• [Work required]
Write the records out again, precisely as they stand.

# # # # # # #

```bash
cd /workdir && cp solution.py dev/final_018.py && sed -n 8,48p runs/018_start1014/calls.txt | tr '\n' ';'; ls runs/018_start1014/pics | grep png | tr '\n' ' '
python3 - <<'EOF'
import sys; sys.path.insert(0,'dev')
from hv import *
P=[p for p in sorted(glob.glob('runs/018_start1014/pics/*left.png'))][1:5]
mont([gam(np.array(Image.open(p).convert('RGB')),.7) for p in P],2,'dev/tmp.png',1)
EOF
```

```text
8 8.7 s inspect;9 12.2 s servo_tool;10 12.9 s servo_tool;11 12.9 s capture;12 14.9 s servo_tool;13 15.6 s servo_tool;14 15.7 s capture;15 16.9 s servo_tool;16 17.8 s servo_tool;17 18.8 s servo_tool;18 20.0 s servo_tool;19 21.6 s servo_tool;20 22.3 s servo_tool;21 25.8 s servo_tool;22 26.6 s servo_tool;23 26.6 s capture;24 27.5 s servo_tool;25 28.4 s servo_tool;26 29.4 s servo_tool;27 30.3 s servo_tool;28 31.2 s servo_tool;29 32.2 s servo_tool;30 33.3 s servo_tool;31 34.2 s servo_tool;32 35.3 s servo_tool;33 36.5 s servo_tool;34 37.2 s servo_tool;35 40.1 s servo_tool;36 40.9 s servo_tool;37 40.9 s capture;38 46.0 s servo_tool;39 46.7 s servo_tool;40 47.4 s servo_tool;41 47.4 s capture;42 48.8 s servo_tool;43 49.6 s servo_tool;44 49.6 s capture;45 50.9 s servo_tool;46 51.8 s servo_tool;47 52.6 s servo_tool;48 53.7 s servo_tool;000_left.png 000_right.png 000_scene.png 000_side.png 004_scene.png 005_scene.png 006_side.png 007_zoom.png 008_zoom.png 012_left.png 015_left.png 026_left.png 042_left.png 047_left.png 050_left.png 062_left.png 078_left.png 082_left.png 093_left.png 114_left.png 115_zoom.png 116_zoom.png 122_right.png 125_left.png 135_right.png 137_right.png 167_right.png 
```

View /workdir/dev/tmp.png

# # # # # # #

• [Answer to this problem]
```bash
cd /workdir && cp solution.py dev/final_018.py && sed -n 8,48p runs/018_start1014/calls.txt | tr '\n' ';'; ls runs/018_start1014/pics | grep png | tr '\n' ' '
python3 - <<'EOF'
import sys; sys.path.insert(0,'dev')
from hv import *
P=[p for p in sorted(glob.glob('runs/018_start1014/pics/*left.png'))][1:5]
mont([gam(np.array(Image.open(p).convert('RGB')),.7) for p in P],2,'dev/tmp.png',1)
EOF
```

```text
8 8.7 s inspect;9 12.2 s servo_tool;10 12.9 s servo_tool;11 12.9 s capture;12 14.9 s servo_tool;13 15.6 s servo_tool;14 15.7 s capture;15 16.9 s servo_tool;16 17.8 s servo_tool;17 18.8 s servo_tool;18 20.0 s servo_tool;19 21.6 s servo_tool;20 22.3 s servo_tool;21 25.8 s servo_tool;22 26.6 s servo_tool;23 26.6 s capture;24 27.5 s servo_tool;25 28.4 s servo_tool;26 29.4 s servo_tool;27 30.3 s servo_tool;28 31.2 s servo_tool;29 32.2 s servo_tool;30 33.3 s servo_tool;31 34.2 s servo_tool;32 35.3 s servo_tool;33 36.5 s servo_tool;34 37.2 s servo_tool;35 40.1 s servo_tool;36 40.9 s servo_tool;37 40.9 s capture;38 46.0 s servo_tool;39 46.7 s servo_tool;40 47.4 s servo_tool;41 47.4 s capture;42 48.8 s servo_tool;43 49.6 s servo_tool;44 49.6 s capture;45 50.9 s servo_tool;46 51.8 s servo_tool;47 52.6 s servo_tool;48 53.7 s servo_tool;000_left.png 000_right.png 000_scene.png 000_side.png 004_scene.png 005_scene.png 006_side.png 007_zoom.png 008_zoom.png 012_left.png 015_left.png 026_left.png 042_left.png 047_left.png 050_left.png 062_left.png 078_left.png 082_left.png 093_left.png 114_left.png 115_zoom.png 116_zoom.png 122_right.png 125_left.png 135_right.png 137_right.png 167_right.png 
```

View /workdir/dev/tmp.png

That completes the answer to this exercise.